Sans connexion pendant plusieurs semaines, nous avons échappé au dérapage raciste de ces derniers mois. Ainsi la xénophobie entretenue par les Jeux Olympiques se résume à cette simple phrase, de même nous n'avons entendu aucun détail des délires extrême-droitistes et va-t-en-guerre des uns et des autres. Est-ce bien nécessaire de se formaliser encore devant l'absurdité de l'espèce humaine, surtout lorsque l'on est plongé en pleine nature, avec les étoiles au-dessus de la tête et ce qui reste de neiges éternelles devant les yeux ? En revenant à Paris nous avons vécu un fondu lent vers un quotidien moins coloré, mais nous étions contents de retrouver les amis. Nous les avons d'ailleurs invités à nous donner un coup de main samedi pour rentrer le bois pour l'hiver !
La veille de notre retour, je m'étais pourtant déjà heurté à la stupidité et à l'hypocrisie de nos dirigeants.
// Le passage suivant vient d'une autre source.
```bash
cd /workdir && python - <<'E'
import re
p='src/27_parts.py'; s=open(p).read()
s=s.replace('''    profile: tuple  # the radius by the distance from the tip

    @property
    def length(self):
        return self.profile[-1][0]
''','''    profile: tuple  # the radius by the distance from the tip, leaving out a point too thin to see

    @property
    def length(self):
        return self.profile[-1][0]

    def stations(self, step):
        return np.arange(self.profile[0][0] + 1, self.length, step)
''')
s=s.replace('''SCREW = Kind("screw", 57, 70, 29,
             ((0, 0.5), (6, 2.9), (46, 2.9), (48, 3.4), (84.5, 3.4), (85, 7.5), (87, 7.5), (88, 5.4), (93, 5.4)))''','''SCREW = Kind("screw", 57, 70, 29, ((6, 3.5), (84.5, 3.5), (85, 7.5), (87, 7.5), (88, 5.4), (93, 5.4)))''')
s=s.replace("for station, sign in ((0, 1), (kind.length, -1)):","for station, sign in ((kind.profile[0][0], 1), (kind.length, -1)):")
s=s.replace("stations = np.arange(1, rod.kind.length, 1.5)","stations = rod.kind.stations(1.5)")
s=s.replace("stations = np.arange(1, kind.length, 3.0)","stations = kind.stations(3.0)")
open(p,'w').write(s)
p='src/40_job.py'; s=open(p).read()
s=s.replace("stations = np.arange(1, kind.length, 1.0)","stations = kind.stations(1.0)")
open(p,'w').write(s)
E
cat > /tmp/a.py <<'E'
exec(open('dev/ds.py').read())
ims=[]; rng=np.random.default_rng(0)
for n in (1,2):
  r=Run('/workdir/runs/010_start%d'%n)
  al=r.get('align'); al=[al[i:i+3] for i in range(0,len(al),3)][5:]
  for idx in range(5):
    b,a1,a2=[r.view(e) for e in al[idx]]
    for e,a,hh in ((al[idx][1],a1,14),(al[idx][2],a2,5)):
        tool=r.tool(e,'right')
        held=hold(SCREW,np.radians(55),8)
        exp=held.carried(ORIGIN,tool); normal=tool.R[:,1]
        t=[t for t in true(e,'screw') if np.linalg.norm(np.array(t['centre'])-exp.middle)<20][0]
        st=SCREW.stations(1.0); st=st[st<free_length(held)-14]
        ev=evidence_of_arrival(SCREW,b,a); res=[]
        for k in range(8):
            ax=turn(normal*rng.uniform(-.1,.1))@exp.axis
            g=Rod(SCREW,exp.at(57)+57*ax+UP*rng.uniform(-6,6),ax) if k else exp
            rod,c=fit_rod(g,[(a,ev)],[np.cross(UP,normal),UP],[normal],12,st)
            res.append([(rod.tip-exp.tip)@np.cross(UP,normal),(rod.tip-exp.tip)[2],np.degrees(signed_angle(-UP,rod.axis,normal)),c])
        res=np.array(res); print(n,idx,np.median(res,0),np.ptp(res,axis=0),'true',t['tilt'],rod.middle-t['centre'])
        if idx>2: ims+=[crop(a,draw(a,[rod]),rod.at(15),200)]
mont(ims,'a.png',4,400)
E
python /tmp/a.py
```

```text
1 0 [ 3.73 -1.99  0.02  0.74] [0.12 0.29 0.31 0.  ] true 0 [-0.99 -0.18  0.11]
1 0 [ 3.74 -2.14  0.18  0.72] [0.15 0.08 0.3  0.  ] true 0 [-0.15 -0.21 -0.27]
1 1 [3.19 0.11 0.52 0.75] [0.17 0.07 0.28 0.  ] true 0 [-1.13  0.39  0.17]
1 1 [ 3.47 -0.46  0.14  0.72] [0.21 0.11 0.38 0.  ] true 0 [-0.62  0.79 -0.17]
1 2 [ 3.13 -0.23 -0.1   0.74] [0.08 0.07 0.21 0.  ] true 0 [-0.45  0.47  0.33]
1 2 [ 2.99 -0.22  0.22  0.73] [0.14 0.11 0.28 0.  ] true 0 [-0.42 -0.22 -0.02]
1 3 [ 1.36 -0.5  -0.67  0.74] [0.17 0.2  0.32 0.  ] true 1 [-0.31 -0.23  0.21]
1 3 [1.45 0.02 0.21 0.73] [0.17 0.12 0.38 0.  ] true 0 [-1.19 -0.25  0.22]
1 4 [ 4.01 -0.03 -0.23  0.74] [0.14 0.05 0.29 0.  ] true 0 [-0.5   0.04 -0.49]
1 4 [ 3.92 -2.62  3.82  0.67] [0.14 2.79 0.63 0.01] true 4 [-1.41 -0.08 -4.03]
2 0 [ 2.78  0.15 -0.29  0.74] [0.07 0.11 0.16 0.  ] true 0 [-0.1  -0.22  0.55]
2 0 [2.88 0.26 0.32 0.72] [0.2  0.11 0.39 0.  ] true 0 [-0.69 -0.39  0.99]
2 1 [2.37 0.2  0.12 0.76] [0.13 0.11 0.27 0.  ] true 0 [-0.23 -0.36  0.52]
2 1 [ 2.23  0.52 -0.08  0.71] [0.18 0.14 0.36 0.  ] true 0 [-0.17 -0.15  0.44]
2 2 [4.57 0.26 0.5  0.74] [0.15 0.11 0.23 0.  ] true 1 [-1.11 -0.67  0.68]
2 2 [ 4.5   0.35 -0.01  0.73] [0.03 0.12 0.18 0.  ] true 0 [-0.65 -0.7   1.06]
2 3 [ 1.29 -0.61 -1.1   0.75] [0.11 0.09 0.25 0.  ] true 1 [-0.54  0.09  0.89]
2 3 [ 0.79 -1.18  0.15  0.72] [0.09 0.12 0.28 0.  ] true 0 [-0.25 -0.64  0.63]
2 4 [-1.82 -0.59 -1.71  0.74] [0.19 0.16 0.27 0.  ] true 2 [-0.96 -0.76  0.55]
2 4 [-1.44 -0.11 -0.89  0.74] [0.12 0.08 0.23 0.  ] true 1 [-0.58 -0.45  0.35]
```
Nous étions descendus à Luchon pour un dernier marché, provision de produits frais à rapporter à Paris, quand au détour d'une rue je suis tombé sur un parpaing en béton la barrant complètement. À l'occasion de la Fête des fleurs, de petits plaisantins avaient peut-être trouvé spirituel de faire une alerte à la bombe ou alors les maires se prémunissent d'accusations de négligence face aux menaces supposées de Daech. Tout au fond, perpendiculaires, les allées d'Étigny verraient bientôt passer les chars fleuris, surveillés par des centaines de gendarmes ! Le sentiment d'insécurité est ainsi bien entretenu par les pouvoirs publics. Pour Daech, cette menace est de bonne publicité, même en pleine débâcle. Pour le gouvernement, ces prétendues précautions camouflent ses agissements honteux, en particulier la Loi Travail dont on n'a pas fini de parler pour autant. En plus de servir les financiers et les riches qui les guident, ces élus sont vraiment nuls. Ils n'empêcheront pas des débiles d'exprimer leur misère mortifère, ni la population de se soulever quand la coupe sera pleine.


Jean m'envoie le lien vers un film qui n'explique pas grand chose des raisons du pouvoir d'envoyer ses flics, mais qui, dans sa première partie, en montre la brutalité et les provocations. Dans la seconde, Alors c'est qui les casseurs ?, en revenant sur les évènements du printemps, soulève la question de la violence révolutionnaire des Black Blocs. Ils s'expliquent, mais il manque une véritable analyse des conséquences politiques et sociales de leurs actions. À l'image des films français de fiction bien pensants, il ne convaincra que ceux qui le sont déjà, et laissera les autres dans leurs propres convictions. Il dure tout de même trente-six minutes. Tout reste à inventer.